Sesuai dengan perubahan UU PPN yang masuk dalam UU Cipta Kerja, keterangan tentang penyerahan barang kena pajak (BKP) dan/atau jasa kena pajak (JKP) harus dicantumkan dalam faktur pajak. Salah satu keterangan yang harus dimuat adalah identitas pembeli BKP atau penerima JKP.

Identitas yang dimaksud meliputi nama, alamat, dan NPWP atau NIK atau nomor paspor bagi subjek pajak luar negeri orang pribadi.
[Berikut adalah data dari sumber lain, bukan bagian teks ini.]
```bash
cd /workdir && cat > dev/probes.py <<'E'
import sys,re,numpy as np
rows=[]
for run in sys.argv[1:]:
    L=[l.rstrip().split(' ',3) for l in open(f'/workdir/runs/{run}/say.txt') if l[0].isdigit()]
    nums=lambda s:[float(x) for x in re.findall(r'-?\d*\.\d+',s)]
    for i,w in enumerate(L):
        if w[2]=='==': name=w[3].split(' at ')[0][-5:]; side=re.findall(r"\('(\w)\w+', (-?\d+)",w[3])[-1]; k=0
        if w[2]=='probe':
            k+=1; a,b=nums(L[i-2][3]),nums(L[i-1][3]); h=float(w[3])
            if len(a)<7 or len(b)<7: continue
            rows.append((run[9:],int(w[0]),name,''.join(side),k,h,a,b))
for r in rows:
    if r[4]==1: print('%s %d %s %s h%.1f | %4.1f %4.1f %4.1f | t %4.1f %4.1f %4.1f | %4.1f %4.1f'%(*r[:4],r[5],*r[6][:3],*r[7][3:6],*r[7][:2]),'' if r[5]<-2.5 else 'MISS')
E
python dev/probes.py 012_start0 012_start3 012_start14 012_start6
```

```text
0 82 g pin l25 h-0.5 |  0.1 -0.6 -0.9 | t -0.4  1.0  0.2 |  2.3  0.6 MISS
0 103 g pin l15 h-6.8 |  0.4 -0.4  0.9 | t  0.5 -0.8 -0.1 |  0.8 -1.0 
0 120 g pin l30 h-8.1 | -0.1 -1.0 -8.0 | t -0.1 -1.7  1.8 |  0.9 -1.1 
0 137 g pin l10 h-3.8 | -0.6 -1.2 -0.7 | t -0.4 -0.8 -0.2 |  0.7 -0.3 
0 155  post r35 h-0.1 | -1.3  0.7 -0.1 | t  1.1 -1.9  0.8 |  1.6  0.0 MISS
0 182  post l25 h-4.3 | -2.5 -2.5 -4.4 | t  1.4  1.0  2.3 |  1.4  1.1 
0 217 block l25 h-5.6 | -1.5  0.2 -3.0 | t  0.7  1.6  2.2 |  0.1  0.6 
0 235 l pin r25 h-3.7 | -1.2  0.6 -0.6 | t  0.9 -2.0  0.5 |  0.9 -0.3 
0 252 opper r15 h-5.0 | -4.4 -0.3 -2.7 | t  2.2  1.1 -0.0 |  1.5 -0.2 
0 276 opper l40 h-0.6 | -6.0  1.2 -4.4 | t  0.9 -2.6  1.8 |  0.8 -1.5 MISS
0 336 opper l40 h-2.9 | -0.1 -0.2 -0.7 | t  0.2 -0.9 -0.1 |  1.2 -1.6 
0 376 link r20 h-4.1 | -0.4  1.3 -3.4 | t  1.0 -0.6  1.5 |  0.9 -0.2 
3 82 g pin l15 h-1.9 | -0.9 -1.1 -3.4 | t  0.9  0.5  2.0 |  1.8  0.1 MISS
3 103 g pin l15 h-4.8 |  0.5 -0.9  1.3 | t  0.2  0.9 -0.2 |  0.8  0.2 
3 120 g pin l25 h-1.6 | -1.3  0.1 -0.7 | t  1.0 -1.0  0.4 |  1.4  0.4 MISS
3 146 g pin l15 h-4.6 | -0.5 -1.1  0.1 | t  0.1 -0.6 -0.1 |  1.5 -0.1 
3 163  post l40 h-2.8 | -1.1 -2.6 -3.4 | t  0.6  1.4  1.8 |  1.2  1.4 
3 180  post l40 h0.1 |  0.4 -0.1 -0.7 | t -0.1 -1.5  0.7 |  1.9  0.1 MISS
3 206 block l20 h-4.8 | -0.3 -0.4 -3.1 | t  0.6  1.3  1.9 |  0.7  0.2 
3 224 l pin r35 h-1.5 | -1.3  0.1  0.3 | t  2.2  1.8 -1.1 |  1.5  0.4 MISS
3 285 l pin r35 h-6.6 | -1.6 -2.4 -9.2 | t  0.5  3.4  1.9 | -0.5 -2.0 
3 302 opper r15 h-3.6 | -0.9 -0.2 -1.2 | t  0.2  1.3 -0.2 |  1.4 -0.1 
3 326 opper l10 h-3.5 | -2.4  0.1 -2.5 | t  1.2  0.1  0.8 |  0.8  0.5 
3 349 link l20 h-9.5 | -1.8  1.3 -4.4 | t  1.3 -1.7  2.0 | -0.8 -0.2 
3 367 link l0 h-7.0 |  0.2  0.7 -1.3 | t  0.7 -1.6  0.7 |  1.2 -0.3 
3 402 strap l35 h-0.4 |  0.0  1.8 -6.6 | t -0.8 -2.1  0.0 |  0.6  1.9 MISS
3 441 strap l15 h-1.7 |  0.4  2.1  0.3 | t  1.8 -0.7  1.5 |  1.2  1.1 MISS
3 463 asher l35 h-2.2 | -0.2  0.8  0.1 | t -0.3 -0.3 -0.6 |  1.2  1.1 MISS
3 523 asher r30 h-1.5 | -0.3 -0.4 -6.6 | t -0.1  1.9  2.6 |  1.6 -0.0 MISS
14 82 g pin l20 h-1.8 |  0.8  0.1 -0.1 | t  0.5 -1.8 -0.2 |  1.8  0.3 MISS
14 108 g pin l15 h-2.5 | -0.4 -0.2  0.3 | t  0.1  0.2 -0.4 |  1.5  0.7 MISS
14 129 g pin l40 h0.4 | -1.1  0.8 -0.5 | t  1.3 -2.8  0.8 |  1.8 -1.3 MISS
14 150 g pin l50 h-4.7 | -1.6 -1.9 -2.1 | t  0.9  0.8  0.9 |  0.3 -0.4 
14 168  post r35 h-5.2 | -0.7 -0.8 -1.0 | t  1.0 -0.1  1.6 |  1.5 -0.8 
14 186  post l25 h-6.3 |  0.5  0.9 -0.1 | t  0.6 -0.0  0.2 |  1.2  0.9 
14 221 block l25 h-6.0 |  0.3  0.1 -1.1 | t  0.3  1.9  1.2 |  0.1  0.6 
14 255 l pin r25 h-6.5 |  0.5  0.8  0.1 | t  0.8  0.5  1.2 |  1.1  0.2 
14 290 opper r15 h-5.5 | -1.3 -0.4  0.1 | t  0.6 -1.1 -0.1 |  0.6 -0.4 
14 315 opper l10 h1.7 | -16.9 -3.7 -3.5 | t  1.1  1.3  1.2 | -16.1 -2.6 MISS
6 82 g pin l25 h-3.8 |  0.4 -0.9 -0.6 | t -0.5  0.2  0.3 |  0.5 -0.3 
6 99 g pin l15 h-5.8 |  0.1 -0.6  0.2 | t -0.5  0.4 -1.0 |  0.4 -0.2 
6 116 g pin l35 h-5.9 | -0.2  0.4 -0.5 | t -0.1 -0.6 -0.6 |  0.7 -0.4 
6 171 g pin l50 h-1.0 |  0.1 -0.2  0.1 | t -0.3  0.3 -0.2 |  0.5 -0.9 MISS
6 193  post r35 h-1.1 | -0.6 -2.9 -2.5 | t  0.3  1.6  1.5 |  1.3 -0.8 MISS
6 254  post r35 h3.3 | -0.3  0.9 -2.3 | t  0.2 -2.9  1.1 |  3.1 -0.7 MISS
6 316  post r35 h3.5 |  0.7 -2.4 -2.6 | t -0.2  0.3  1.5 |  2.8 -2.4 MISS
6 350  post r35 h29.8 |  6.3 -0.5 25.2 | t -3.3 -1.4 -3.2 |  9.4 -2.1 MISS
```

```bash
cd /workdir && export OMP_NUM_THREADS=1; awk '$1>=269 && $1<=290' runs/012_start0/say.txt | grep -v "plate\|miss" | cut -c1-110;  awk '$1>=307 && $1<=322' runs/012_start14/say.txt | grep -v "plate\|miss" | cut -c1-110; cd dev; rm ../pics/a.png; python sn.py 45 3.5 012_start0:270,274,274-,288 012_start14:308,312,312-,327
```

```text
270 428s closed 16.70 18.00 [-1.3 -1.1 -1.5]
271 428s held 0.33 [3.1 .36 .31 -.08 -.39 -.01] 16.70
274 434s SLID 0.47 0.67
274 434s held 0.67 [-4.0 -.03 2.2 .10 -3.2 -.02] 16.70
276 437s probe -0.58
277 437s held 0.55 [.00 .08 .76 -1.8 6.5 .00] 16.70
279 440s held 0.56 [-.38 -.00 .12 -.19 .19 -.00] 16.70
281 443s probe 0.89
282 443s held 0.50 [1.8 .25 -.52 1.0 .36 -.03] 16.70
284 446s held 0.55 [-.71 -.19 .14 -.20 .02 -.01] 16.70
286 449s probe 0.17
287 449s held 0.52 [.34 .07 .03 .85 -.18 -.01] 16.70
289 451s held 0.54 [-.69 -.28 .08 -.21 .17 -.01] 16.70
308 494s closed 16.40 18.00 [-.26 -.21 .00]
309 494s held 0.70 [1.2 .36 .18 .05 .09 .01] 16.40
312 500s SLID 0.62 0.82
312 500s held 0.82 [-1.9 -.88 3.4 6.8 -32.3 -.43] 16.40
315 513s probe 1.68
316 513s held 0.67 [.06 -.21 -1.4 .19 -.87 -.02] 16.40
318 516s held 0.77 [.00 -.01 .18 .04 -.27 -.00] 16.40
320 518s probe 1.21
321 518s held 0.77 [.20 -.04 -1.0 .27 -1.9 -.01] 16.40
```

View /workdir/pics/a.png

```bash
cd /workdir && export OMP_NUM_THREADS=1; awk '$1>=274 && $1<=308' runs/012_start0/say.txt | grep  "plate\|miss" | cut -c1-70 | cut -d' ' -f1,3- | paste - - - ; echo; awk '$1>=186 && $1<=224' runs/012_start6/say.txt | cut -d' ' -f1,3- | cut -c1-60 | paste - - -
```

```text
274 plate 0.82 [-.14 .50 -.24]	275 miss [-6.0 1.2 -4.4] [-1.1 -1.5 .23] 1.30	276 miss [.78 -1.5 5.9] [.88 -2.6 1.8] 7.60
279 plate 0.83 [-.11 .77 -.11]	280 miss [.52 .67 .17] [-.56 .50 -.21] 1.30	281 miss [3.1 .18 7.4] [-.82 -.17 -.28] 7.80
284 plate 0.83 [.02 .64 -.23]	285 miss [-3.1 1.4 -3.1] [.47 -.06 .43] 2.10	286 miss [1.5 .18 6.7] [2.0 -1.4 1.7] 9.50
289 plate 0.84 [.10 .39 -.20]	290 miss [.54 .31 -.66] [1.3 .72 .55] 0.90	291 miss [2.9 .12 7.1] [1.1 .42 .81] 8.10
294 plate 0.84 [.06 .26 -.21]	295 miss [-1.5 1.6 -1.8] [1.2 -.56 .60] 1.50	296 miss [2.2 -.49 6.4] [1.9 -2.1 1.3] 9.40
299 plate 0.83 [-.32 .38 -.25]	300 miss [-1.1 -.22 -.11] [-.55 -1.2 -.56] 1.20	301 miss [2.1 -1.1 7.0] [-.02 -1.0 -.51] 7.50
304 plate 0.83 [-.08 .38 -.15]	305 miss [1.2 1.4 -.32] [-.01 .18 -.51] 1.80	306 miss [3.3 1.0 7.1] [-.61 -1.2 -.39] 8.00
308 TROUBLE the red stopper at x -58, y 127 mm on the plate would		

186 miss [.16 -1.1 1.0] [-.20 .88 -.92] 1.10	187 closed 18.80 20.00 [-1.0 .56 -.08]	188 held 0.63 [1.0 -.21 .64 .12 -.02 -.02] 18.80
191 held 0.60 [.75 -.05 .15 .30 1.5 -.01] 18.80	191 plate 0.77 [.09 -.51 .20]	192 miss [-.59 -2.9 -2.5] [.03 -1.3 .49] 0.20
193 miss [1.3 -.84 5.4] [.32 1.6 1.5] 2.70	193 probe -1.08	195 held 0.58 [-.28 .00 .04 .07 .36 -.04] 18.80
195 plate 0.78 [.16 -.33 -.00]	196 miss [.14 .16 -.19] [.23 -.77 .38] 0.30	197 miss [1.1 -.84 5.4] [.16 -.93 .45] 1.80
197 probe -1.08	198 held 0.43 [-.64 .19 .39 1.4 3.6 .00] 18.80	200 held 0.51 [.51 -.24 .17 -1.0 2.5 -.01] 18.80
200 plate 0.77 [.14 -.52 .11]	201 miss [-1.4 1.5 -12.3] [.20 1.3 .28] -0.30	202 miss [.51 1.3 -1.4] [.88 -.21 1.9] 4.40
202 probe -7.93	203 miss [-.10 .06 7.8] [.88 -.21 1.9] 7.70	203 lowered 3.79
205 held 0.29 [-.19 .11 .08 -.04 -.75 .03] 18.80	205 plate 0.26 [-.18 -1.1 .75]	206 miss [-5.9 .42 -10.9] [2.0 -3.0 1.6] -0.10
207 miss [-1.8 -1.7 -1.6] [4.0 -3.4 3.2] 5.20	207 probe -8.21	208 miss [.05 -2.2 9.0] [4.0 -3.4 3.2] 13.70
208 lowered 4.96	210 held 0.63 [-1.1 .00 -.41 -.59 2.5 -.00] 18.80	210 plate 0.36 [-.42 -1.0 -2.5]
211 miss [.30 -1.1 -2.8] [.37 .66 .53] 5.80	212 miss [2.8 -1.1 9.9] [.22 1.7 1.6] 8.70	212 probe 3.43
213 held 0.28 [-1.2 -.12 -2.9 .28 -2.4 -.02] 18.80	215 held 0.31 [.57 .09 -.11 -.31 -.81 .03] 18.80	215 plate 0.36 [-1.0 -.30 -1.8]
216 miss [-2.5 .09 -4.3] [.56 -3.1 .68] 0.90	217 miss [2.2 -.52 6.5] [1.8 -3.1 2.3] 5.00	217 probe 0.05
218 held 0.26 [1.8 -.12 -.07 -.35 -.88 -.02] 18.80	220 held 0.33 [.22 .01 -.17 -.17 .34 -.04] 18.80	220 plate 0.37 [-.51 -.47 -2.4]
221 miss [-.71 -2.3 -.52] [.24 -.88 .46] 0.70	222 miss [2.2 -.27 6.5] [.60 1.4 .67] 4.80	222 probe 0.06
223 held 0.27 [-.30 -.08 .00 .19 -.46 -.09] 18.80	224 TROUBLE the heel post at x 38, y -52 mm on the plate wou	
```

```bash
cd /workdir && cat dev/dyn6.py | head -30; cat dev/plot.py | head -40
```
Dalam Pasal 72 PMK 18/2021 diperinci bagi subjek pajak dalam negeri orang pribadi sesuai, identitasnya adalah nama, alamat, dan NPWP atau NIK.

Adapun NIK yang dimaksud mempunyai kedudukan yang sama dengan NPWP dalam rangka pembuatan faktur pajak dan pengkreditan pajak masukan.

Sesuai dengan Pasal 64 PMK 18/2021, faktur Pajak yang dibuat dengan mencantumkan identitas pembeli BKP atau penerima JKP berupa nama, alamat, dan NIK bagi subjek pajak dalam negeri orang pribadi merupakan faktur pajak yang memenuhi ketentuan Pasal 13 ayat (5) huruf b angka 1 UU PPN.

“PPN yang tercantum dalam faktur pajak sebagaimana dimaksud … merupakan pajak masukan yang dapat dikreditkan oleh PKP pembeli BKP atau penerima JKP sesuai dengan ketentuan peraturan perundang-undangan di bidang perpajakan,” bunyi penggalan Pasal 64 ayat (2) PMK 18/2021.

Hestu memberi contoh ada orang pribadi yang membeli semen 100 ton dalam sebulan dan berulang. Namun, orang pribadi tersebut mengaku tidak mempunyai NPWP. Padahal, pembelian semen itu dilakukan untuk usahanya (dijual kembali).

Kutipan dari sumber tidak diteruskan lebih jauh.